Pencilscan be traced to charred sticks of prehistoric times. The Romans used lead wheels to draw easily erasable lines on parchment. Medieval scribes used a small brush called a pencillus which is Latin for “little tail.” What we think of as pencils had their appearance in the late Renaissance and were rods of lead or lead alloy (2 parts lead to 1 part tin).

In 1564 at Borrowdale, Cumberland, England, a tree blew down revealing a deposit of pure graphite which provided pencils throughout Europe for several generations. Only a year after the graphite mine was discovered, the Swiss naturalist Konrad von Gesner used graphite in a wooden holder to make field notes. By 1662, the Borrowdale mine was running out and the first graphite composition pencil was developed in Nuremberg. Just after our period Napoleon commissioned Nicolas Jacques Conte to develop a French replacement for imported pencils. Conte’s invention was a combination of graphite and clay bound in wood, the direct ancestor of our modern pencils. Thus wooden pencils are stretching it a little, however graphite sticks wrapped in string or in wooden or brass holders are perfectly proper for the Rev War period. As Neuman and others have pointed out, using pure lead to write with was re-invented by persons of our period hammering out musket balls.

Black writing fluids date at least to the Egyptians who used lampblack mixed with gum or glue. In the year 1000, the Chinese recipe was 10 parts of soot, 3 parts powered jade, and 1 part gum. These ingredients were mixed, dried, and pressed into sticks for later reconstituting in water. A major problem with Carbon/Gum “inks” is that they remain on the surface of the paper and are easily rubbed or scraped off. This type is called “Indian” or “India ink” today. Because of this problem, another type of writing fluid developed alongside of the carbon/gum “inks.”

This type soaked into the paper and thus was called “encaston” (burned in or corroded) in Latin and “enque,” from the Latin, in French. About 200 A.D., the Greeks had discovered that more permanence could be achieved with a fluid containing galls from the oak tree. A 1100 A.D. recipe suggested the use of dried hawthorne bark tempered with wine over a fire and with the addition of green vitriol. By 1660, the ingredients had been fairly well standardized and have not changed appreciably today. It included 1 part gum, 2 parts copperas (hydrated ferrous sulfate) and three parts oak galls in 30 parts water. The result is a fluid which writes blue, turns black, and further oxidizes to brown over time. It is also very corrosive in metal pens.
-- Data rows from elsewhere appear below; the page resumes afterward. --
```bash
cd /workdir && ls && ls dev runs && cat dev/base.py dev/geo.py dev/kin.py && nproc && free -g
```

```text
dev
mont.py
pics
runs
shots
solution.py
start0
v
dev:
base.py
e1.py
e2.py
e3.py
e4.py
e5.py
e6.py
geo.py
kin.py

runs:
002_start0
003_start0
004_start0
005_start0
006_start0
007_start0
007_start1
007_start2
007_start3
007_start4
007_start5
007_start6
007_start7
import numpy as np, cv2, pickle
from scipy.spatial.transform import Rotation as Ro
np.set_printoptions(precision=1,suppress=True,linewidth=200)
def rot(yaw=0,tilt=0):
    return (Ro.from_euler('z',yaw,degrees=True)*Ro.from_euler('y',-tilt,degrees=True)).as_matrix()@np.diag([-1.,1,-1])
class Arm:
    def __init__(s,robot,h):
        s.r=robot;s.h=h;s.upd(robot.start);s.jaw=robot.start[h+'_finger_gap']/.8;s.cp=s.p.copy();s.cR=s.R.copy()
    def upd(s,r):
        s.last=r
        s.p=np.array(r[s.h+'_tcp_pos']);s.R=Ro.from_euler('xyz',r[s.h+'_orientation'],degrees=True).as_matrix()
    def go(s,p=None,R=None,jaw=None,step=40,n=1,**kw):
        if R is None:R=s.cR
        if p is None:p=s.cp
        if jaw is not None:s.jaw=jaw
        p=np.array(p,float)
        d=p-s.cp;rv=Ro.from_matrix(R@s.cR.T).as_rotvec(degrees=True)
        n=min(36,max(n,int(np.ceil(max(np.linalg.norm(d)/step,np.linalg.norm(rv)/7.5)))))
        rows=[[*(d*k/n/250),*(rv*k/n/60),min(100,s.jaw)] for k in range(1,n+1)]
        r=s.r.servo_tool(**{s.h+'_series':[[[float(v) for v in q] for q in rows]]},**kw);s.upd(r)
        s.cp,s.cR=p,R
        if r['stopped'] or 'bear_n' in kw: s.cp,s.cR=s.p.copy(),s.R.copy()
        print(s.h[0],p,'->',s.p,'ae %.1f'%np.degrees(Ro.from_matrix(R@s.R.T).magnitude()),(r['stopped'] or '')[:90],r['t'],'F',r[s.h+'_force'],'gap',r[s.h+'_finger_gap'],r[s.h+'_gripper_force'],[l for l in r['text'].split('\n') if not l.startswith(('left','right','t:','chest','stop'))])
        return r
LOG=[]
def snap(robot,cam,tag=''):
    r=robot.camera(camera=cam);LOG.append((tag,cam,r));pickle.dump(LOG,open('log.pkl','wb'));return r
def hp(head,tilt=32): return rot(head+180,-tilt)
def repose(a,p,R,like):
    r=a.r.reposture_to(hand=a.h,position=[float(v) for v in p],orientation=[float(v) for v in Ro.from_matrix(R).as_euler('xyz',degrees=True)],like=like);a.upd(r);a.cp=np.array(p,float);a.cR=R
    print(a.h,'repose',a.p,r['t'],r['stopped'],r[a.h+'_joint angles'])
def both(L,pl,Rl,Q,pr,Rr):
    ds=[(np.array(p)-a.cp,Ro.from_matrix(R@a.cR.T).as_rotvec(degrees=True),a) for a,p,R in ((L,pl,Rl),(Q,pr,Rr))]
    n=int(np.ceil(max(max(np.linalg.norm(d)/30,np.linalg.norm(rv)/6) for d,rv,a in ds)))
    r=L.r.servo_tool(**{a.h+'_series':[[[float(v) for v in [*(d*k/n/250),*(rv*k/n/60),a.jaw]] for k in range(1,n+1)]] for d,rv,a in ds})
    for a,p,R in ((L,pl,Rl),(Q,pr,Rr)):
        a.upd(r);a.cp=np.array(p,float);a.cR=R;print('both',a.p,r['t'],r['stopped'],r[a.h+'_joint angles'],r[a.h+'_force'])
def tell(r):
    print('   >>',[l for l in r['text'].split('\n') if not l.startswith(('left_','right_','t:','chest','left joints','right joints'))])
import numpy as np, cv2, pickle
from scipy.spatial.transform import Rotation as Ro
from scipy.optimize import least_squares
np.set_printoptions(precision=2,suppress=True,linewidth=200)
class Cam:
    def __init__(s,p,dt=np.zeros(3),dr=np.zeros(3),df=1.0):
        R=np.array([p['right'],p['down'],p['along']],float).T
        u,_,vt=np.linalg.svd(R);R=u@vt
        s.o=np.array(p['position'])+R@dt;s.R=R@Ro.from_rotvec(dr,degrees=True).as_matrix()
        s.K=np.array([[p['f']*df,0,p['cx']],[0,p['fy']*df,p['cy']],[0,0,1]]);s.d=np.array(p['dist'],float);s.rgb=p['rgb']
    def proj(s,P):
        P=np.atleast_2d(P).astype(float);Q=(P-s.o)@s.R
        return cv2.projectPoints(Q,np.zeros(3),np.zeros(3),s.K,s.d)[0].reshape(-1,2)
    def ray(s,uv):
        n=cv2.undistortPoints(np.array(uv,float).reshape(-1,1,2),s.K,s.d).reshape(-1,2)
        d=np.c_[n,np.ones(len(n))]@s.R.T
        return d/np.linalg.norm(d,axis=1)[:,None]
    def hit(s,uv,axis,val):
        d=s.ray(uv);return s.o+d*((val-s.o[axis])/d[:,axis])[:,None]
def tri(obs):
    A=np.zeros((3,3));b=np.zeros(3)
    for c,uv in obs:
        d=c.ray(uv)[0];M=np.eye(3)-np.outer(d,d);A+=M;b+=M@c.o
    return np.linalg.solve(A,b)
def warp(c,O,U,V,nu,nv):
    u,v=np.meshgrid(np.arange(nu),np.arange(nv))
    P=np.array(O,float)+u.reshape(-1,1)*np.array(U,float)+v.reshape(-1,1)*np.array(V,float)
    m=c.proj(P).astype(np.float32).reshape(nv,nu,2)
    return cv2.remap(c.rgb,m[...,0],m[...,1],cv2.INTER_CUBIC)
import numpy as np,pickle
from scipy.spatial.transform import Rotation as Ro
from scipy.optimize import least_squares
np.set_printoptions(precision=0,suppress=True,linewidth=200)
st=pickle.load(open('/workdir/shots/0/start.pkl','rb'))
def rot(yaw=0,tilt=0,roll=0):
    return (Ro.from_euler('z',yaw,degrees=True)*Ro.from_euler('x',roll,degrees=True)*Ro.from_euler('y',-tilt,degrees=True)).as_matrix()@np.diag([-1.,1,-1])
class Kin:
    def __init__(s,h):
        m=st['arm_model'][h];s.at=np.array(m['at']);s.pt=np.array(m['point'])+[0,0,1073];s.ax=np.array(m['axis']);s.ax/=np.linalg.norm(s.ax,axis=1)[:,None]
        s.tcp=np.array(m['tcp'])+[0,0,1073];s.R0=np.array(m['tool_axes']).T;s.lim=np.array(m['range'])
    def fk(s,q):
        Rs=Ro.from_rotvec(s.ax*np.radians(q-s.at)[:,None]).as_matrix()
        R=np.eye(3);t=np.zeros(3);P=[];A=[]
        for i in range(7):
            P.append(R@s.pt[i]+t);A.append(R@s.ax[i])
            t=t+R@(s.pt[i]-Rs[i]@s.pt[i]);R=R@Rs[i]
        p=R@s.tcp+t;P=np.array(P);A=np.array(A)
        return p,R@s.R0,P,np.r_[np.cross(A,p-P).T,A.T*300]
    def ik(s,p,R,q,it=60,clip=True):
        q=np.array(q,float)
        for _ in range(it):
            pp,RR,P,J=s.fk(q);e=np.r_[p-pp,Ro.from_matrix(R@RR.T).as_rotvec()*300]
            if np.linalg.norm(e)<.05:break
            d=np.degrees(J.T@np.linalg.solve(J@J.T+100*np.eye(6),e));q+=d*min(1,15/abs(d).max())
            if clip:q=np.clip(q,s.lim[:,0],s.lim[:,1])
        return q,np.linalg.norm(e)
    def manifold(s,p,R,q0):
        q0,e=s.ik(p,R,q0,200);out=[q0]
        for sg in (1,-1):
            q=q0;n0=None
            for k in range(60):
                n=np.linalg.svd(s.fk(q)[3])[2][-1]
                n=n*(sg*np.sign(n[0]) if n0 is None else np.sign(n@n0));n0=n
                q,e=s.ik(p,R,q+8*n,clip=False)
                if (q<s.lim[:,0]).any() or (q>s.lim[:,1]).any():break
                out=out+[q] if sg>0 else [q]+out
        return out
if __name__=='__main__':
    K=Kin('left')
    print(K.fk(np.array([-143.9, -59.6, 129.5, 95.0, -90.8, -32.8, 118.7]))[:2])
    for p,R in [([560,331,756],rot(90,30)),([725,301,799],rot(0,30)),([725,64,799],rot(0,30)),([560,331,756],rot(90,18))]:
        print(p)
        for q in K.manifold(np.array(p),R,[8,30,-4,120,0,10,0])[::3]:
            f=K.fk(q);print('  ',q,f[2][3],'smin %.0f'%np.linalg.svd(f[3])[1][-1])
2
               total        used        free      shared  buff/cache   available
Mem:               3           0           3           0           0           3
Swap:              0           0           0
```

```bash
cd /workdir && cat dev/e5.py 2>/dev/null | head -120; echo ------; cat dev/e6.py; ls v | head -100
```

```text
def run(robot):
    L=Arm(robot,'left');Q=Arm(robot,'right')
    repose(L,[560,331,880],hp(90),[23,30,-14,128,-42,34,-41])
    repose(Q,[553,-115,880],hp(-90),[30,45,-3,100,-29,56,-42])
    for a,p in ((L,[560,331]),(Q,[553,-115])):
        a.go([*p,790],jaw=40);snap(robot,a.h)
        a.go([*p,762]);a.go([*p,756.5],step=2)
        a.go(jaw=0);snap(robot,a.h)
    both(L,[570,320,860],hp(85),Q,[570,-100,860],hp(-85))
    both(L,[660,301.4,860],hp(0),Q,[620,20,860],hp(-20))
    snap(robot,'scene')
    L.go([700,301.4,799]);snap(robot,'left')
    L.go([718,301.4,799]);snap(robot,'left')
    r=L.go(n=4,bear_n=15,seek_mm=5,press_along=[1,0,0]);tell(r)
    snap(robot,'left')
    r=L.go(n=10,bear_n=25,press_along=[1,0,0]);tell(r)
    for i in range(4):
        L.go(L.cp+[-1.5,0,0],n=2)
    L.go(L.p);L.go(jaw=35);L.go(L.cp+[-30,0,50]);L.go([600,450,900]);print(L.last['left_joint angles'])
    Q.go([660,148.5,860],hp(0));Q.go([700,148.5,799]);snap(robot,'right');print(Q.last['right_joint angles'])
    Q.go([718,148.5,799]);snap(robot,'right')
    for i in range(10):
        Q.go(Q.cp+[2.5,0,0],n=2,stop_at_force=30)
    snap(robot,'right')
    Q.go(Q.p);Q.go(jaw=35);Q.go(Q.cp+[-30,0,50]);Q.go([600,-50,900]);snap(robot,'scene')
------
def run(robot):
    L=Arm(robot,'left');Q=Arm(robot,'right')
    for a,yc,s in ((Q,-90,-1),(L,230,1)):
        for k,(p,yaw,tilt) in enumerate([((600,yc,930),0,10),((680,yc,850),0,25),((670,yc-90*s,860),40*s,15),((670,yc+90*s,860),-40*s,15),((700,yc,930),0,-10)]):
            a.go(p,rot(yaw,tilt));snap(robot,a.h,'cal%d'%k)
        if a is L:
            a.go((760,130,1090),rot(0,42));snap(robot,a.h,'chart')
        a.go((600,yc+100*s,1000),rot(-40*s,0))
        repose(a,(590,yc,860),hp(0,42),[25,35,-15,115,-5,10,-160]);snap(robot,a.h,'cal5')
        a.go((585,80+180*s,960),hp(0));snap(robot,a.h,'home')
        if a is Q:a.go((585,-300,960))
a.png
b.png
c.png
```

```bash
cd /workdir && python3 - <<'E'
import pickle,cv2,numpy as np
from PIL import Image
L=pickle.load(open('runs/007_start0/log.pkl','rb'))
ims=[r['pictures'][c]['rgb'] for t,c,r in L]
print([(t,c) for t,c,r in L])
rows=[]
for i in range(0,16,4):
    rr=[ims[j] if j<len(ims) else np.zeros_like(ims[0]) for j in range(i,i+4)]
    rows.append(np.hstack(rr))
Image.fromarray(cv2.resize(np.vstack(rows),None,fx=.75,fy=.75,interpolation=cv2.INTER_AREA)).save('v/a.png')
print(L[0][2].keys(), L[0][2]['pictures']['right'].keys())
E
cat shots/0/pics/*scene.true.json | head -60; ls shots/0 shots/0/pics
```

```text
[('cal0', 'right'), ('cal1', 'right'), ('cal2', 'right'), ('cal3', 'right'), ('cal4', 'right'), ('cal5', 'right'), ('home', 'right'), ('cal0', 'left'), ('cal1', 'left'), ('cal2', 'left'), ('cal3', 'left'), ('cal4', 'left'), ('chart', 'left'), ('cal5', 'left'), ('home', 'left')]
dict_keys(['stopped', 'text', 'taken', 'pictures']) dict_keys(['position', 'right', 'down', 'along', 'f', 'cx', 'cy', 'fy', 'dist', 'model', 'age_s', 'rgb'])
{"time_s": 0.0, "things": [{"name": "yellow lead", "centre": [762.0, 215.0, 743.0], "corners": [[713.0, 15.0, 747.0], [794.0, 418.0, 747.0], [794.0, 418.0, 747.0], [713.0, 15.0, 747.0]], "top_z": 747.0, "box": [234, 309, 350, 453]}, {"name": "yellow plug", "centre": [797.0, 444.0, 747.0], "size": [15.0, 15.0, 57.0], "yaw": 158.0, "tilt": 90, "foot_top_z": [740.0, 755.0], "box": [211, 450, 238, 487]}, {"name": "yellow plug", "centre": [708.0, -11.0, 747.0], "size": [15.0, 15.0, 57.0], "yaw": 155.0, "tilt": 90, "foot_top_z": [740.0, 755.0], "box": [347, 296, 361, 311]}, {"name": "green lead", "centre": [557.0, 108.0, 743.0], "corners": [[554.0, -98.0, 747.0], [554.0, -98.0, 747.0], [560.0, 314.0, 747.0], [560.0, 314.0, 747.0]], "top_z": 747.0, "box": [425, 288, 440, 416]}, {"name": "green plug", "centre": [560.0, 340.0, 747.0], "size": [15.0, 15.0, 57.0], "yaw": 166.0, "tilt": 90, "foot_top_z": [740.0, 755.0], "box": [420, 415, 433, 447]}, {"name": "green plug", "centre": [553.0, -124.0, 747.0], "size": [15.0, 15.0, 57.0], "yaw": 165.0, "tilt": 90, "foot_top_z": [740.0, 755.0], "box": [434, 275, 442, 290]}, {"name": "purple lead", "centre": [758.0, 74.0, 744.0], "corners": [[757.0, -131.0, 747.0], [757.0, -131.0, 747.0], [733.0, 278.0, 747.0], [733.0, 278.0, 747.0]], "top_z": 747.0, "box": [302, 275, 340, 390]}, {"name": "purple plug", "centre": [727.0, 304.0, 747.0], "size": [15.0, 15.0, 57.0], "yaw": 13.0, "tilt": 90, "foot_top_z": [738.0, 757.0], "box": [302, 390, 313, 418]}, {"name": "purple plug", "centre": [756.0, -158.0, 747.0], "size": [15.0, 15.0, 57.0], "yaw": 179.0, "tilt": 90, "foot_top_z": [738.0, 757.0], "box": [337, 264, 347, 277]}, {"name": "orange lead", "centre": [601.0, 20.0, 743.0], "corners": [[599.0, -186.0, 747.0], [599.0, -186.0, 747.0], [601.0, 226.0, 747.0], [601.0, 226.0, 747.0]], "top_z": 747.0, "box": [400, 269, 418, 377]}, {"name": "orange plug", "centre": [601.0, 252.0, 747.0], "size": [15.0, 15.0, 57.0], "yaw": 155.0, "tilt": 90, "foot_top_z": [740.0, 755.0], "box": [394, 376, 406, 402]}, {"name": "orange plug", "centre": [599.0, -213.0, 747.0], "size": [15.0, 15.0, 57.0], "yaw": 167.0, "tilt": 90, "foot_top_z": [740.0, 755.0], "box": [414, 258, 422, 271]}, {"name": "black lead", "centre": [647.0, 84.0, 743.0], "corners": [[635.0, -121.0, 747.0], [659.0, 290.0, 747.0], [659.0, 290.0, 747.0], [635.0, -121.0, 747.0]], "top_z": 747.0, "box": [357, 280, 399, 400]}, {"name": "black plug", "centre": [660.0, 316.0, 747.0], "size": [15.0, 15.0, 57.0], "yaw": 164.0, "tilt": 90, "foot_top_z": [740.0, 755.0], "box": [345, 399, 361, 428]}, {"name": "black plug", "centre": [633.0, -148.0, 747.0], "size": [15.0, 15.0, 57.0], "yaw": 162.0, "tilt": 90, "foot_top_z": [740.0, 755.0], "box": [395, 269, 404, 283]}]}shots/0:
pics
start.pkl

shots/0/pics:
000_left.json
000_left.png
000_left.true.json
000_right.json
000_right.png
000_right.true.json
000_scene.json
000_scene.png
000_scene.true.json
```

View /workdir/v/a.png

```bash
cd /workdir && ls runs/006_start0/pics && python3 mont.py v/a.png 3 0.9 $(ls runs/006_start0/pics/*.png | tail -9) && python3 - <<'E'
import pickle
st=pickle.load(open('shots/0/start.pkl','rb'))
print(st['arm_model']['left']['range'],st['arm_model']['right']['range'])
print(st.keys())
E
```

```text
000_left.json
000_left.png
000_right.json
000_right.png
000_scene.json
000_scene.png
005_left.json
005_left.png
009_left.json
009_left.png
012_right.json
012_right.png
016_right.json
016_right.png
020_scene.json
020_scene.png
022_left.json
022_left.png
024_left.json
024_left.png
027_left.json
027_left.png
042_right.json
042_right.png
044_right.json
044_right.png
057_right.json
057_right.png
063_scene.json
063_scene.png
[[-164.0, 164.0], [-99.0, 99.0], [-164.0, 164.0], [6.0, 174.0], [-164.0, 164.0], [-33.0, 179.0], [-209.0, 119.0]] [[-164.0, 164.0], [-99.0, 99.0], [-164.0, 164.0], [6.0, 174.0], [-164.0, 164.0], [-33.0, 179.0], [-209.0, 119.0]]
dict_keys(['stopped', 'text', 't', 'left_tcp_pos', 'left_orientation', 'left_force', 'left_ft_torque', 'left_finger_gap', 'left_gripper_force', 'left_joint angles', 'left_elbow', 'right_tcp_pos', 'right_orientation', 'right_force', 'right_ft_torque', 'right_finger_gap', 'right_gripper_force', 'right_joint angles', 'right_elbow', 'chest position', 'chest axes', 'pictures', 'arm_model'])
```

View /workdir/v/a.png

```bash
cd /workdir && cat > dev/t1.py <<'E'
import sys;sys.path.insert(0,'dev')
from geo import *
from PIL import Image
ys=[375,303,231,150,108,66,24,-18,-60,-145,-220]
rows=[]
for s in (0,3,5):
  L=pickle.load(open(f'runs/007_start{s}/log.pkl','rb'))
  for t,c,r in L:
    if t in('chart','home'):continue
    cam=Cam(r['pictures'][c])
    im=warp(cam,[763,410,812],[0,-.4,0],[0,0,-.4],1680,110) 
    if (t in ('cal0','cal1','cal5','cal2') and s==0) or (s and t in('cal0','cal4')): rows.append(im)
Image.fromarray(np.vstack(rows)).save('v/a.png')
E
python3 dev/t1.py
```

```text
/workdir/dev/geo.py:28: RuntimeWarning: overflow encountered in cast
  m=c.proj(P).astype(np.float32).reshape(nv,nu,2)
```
So, modern blue/black and India Inks are both period accurate although the India Inks may be a better choice because they can be erased.Erasing is not necessary, however, since the common practice in the 18th century was to either wipe the error off with your thumb and write over the smudge or to line out the mistake and continue.


SOURCES:

  • Jackson, Donald, “The story of writing” (New York, Taplinger Publication Co.Inc., 1981).
  • Lamb, C.M. ed., “The Calligrapher’s Handbook” (New York, Pentalic Corp., 1956).
  • Newman,George C.& Frank Kravic, “Collectors Illustrated Encyclopedia of the American Revolution” (Secaucus,NJ, Castle Books, 1970).
  • Nickell, Joe, “Pen and Ink and Evidence – A Study of Writing and Writing Materials for the Penman, Collector, and Document Detective” (Lexington, KY, University Press of Kentucky, 1990).